Randonee is very popular in Europe for accessing off piste terrain. These skies are great for ridge crossing and other ascents that are not too steep.

JohnL
January 29, 2003
Member since 01/6/2000 🔗
3,516 posts
Thanks John. Once the heels are locked in, how similar is the skiing technique to that used in off-piste skiing with standard alpine equipment?
johnfmh - DCSki Columnist
January 29, 2003
Member since 07/18/2001 🔗
1,922 posts
I've never skied Randonee but an article in Ski Canada says it is nearly the same technique. The article claims that Randonee is the easiest way for traditional Alpine skiers to gain access to the backcountry.

Telemark skiing, as Mitch and some of the others who do it will attest, takes time to learn and perfect. The advantage of telemark is that it is closer to Nordic skiing (lighter boots, and skis) and therefore easier to get around on flat and uphill surfaces. Between Telemark and Nordic skis are so-called backcountry Nordic (wide Nordic skis with full metal edges). With backcountry Nordic, you get more stopping power on a traditional snow plow turn or if you know how to do it, you can execute a tele turn.

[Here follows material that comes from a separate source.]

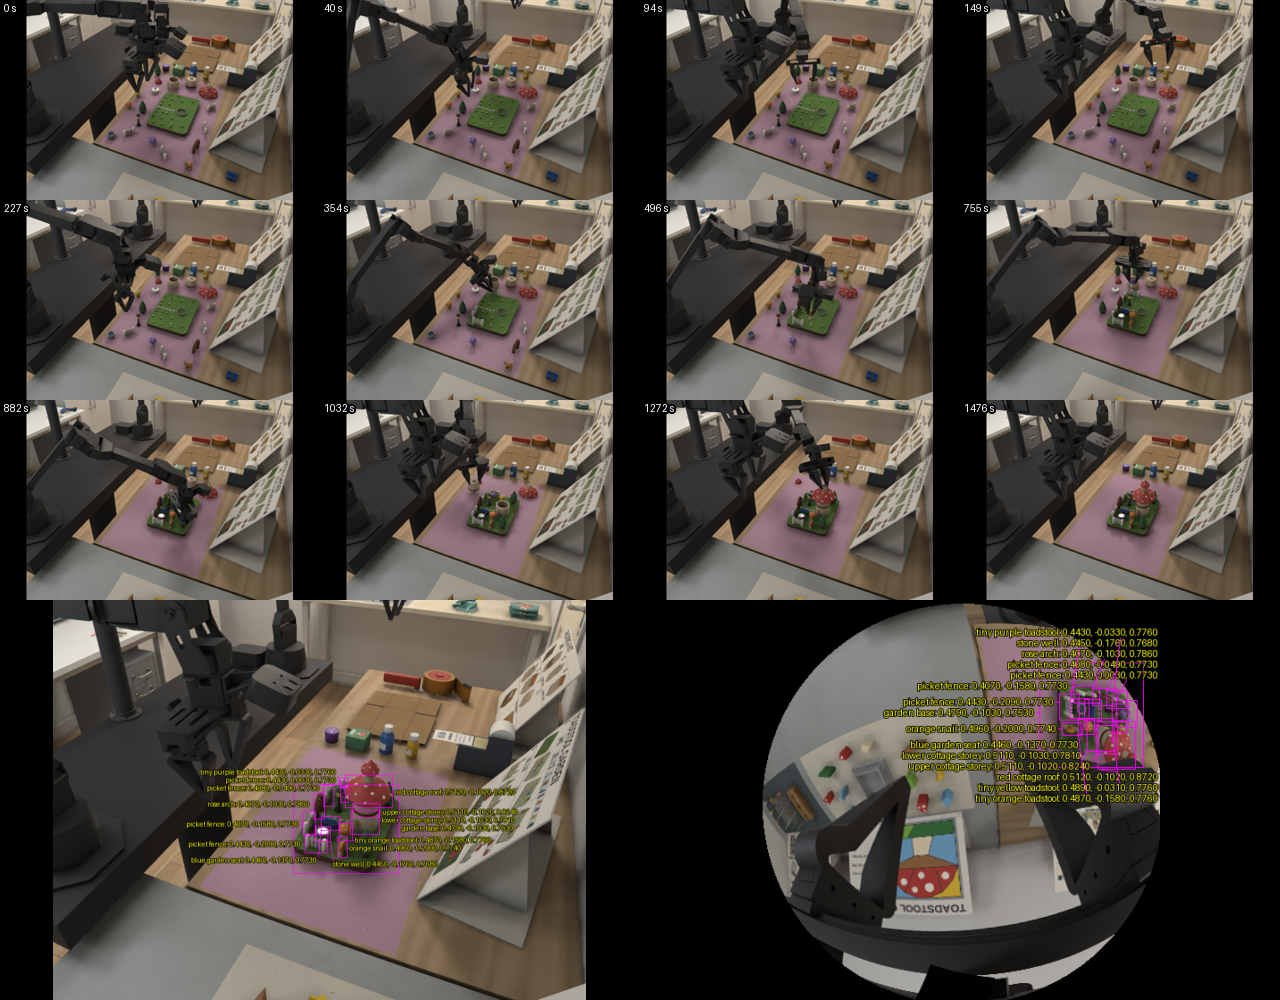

If you are looking to get into any of these disciplines, head out to White Grass and demo different equipment. In my opinion, Randonee is overkill for WV, but people do it. Randonee is more for someone interested in accessing back country terrain far away from a main ski area in the West or the Alps. The skis seems best suited for flat and downhill. Going uphill (using climbing skins) with heavy Randonee gear looks like hard work.

PS I found this definition on a learning site

"On radical terrain and demanding snow conditions lightweight nordic equipment becomes very difficult to use effectively. The additional support of alpine touring equipment can allow skiers to enjoy descents that would otherwise be too difficult. The first day's objective will be to adapt your alpine skiing technique to conditions we encounter in the backcountry. We'll also cover the use of climbing skins and skiing in the trees. Our goal for the second day will be to climb and ski one of the open slide tracks in the 'High Peaks'. This course is for advanced skiers who can comfortably ski 'most difficult' trails at an alpine (downhill) ski area."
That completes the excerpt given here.